“This is the Most Empowering Time”: Jane Campion, 67, on Aging in Hollywood and Her New Film, ‘The Power of the Dog’
Oscar-winner Jane Campion, 67, is the second of seven women ever nominated for the Best Director Academy Award and the first female filmmaker to receive the Palme d'Or. Her latest film, 'The Power of the Dog,' begins streaming on Netflix today. Photo: Kirsty Griffin/Courtesy of Netflix
Oscar-winning filmmaker Jane Campion’s name is one you’ll likely hear a lot more of this award season thanks to her new Netflix film The Power of the Dog.
Based on the 1967 Thomas Savage novel of the same name — and written and directed by Campion, 67 — the film follows Phil Burbank (Benedict Cumberbatch), a cruel and troubled rancher who bullies his brother (Jesse Plemons), and torments his sister-in-law (Kirsten Dunst) and her son (Kodi Smit-McPhee).

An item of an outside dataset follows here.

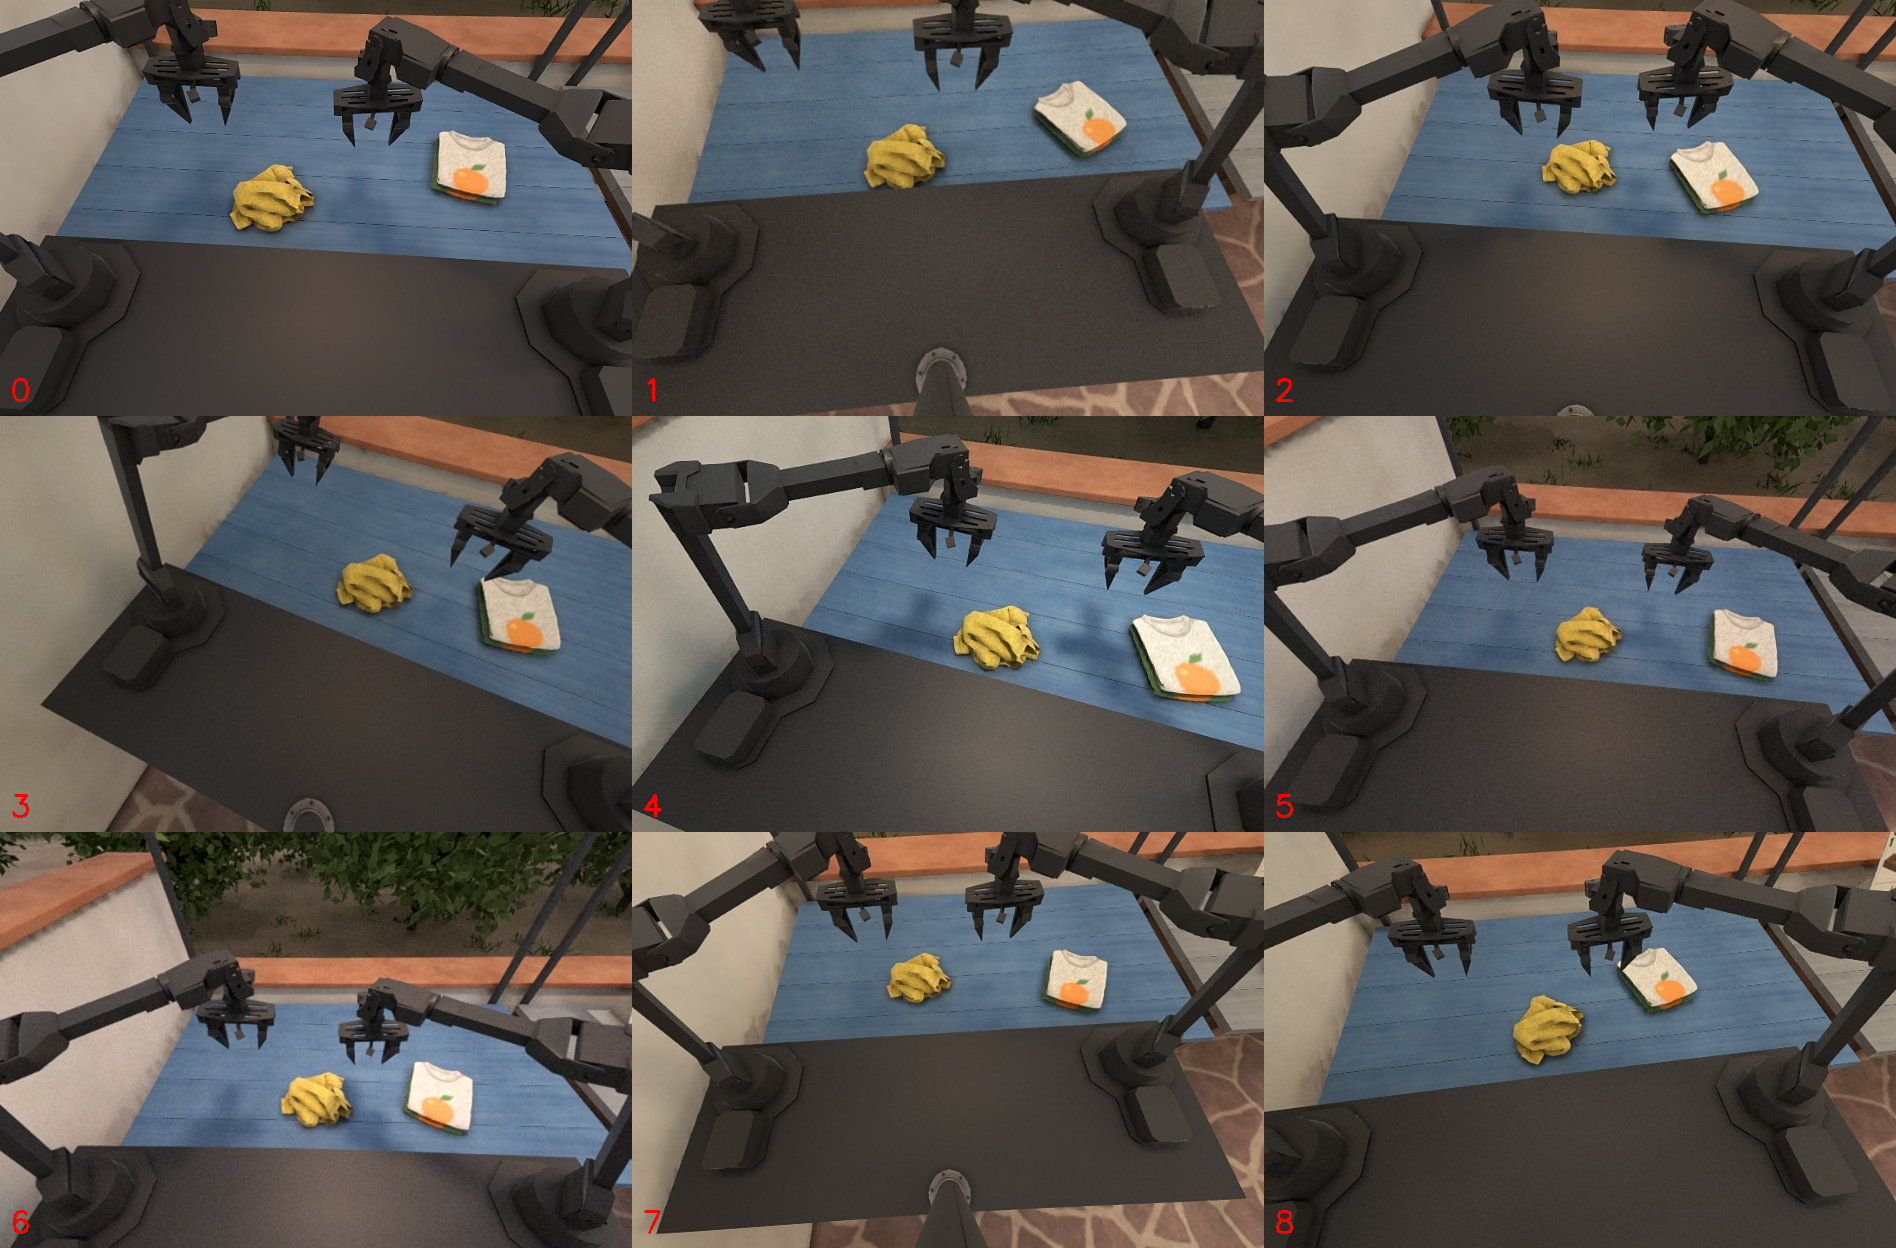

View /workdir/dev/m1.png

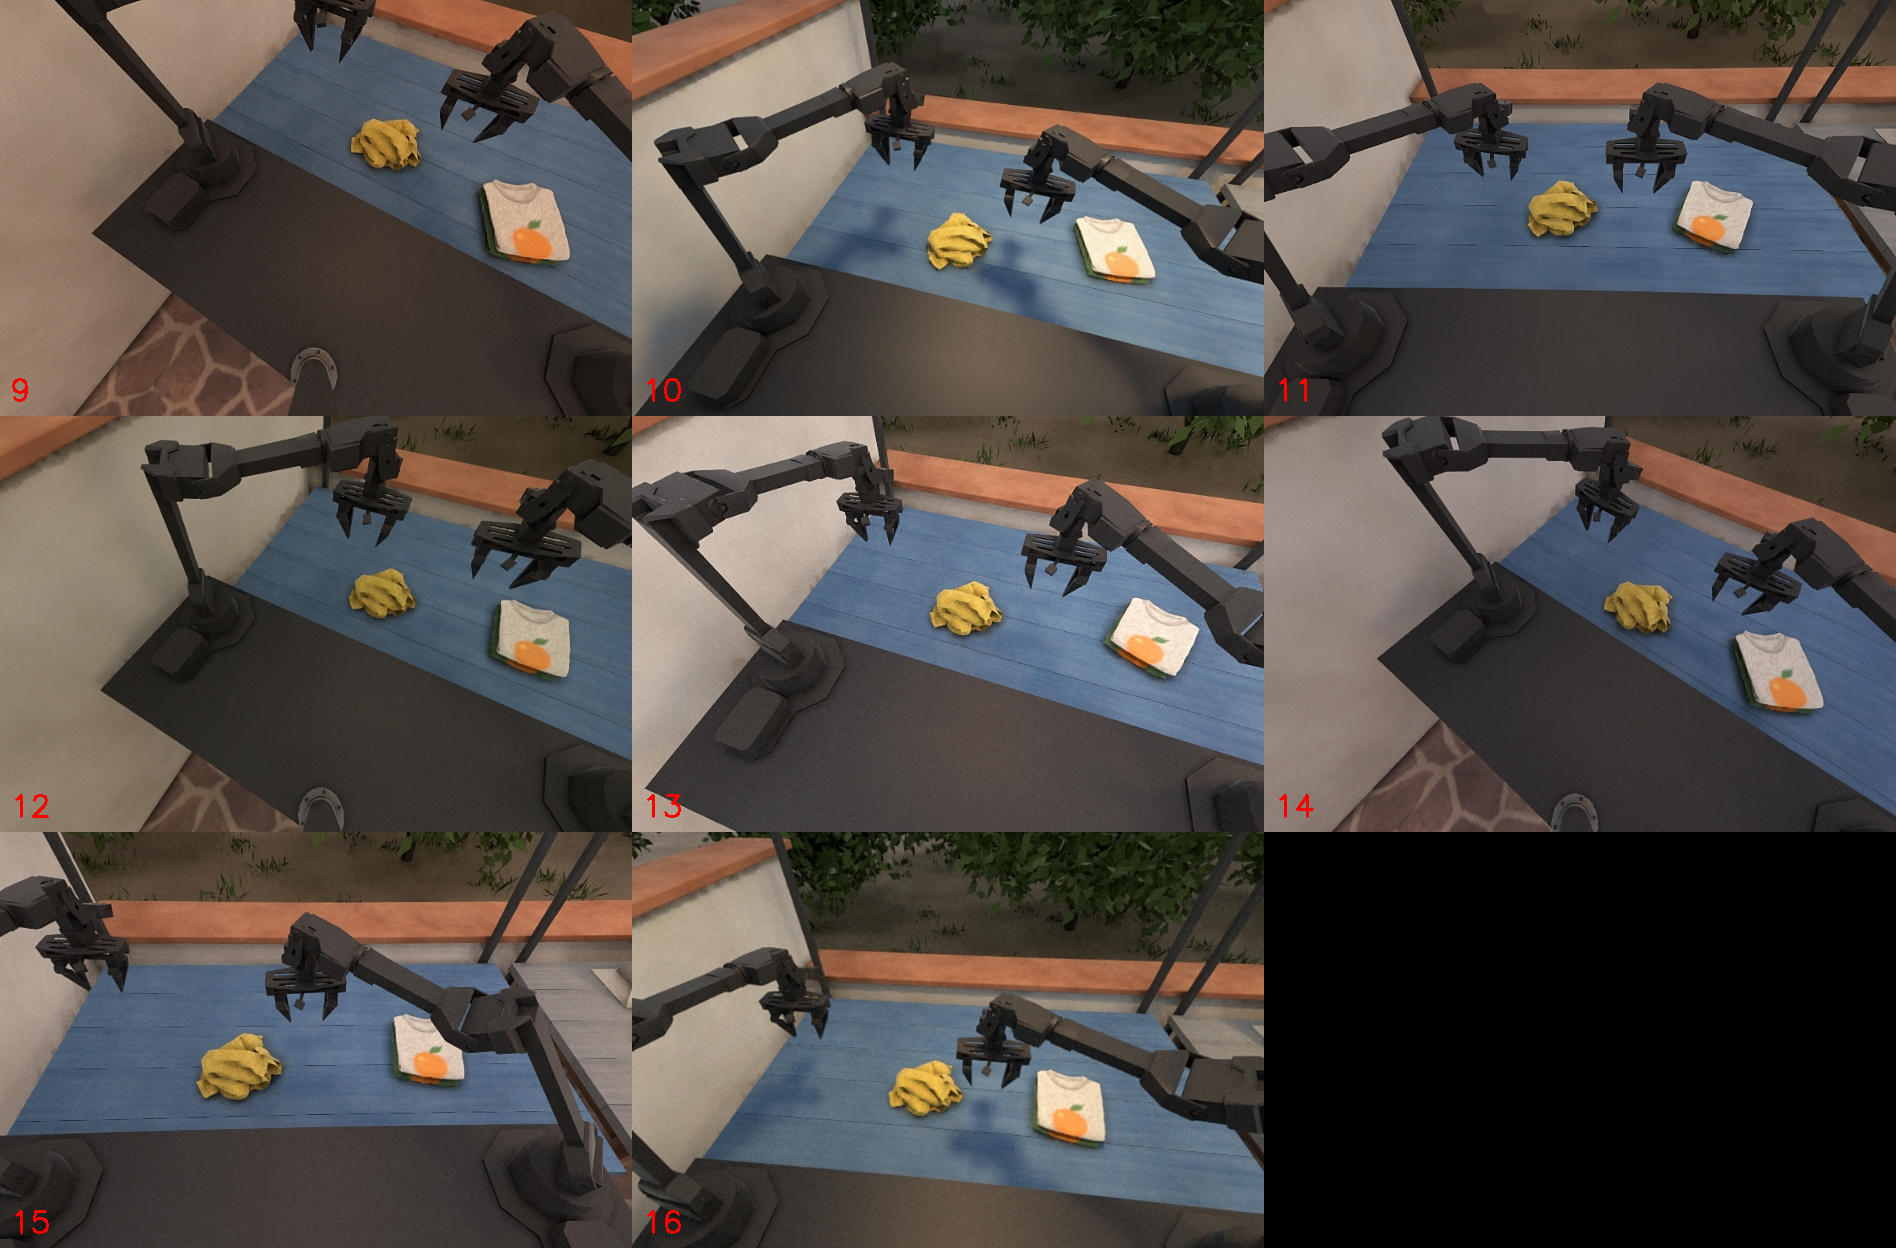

It premiered at the Venice Film Festival earlier this year and earning Campion Best Direction honours — making her the second woman to win the award in its 31 year history.
The New Zealand-born Campion is, in fact, also the second of seven women ever nominated for the Academy Award for Best Director and the first female filmmaker to receive the Palme d’Or — both for The Piano in 1994. She also won the Academy Award for Best Original Screenplay for the film.
And today, in an industry that’s still very much obsessed with youth, she is aware of the many conversations around aging taking place in Hollywood.
In a recent interview with Zoomer in Los Angeles, she recalled a discussion she had with Pulitzer Prize-winning novelist Annie Proulx, who wrote the afterword for a new edition of the Power of the Dog novel.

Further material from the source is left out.